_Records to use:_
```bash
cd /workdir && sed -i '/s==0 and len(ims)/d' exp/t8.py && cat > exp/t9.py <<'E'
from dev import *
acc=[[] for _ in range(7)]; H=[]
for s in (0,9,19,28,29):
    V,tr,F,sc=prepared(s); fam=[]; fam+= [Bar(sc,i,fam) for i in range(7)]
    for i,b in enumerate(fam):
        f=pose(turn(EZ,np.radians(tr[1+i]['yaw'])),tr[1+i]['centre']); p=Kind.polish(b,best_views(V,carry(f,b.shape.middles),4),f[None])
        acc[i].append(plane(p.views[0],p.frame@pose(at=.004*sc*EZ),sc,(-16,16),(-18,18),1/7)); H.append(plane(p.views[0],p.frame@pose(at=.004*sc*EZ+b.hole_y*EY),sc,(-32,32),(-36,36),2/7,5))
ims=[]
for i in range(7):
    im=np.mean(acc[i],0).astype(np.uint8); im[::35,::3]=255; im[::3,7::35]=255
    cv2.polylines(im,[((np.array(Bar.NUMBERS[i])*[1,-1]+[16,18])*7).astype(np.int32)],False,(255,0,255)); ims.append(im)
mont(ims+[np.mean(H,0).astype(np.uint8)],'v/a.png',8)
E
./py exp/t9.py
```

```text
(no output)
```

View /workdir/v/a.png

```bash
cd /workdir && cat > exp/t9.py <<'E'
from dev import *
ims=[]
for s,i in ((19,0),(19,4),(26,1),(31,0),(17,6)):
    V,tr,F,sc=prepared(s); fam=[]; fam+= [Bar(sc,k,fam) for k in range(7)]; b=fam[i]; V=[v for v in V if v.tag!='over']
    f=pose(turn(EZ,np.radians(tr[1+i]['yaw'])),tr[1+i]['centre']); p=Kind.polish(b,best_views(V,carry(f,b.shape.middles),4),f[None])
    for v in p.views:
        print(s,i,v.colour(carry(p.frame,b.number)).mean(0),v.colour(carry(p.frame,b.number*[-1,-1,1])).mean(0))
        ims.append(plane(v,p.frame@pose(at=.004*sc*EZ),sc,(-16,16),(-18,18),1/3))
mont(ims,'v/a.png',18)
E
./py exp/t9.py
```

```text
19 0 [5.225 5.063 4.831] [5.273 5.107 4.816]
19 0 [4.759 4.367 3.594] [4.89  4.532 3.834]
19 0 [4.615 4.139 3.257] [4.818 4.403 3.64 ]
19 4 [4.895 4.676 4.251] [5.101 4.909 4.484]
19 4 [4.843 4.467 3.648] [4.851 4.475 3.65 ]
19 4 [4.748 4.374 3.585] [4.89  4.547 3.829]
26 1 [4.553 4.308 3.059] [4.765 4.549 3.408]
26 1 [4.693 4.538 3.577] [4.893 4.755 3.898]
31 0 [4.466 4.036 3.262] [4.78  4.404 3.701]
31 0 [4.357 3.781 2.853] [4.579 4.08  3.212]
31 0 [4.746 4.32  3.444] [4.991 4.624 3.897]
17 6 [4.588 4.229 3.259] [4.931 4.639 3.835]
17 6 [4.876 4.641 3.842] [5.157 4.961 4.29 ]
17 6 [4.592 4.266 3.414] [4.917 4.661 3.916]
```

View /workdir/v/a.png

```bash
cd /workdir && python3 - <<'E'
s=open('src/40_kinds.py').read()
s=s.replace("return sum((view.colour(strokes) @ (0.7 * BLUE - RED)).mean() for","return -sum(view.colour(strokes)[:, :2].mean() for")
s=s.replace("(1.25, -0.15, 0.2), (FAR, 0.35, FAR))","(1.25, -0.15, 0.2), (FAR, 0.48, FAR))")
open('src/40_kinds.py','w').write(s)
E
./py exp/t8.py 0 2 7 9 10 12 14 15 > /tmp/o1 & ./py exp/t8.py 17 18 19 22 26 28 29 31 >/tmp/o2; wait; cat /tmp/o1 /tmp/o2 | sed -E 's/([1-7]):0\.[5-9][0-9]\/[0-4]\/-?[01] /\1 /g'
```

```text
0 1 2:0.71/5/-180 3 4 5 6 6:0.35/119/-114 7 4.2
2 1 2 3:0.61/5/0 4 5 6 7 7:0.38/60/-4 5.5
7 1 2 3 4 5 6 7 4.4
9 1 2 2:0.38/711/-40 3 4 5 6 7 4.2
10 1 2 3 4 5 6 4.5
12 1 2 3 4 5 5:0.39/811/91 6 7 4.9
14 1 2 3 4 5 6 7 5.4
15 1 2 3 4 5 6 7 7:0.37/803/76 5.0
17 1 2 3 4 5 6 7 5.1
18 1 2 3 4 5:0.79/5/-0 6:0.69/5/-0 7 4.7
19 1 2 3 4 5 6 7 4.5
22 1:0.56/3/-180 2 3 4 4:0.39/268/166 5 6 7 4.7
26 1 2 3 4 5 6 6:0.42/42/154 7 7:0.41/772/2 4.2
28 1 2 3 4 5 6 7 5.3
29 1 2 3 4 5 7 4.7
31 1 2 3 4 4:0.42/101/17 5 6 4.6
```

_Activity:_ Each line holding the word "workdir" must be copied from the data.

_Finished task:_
cd /workdir && sed -i '/s==0 and len(ims)/d' exp/t8.py && cat > exp/t9.py <<'E'
View /workdir/v/a.png
cd /workdir && cat > exp/t9.py <<'E'
View /workdir/v/a.png
cd /workdir && python3 - <<'E'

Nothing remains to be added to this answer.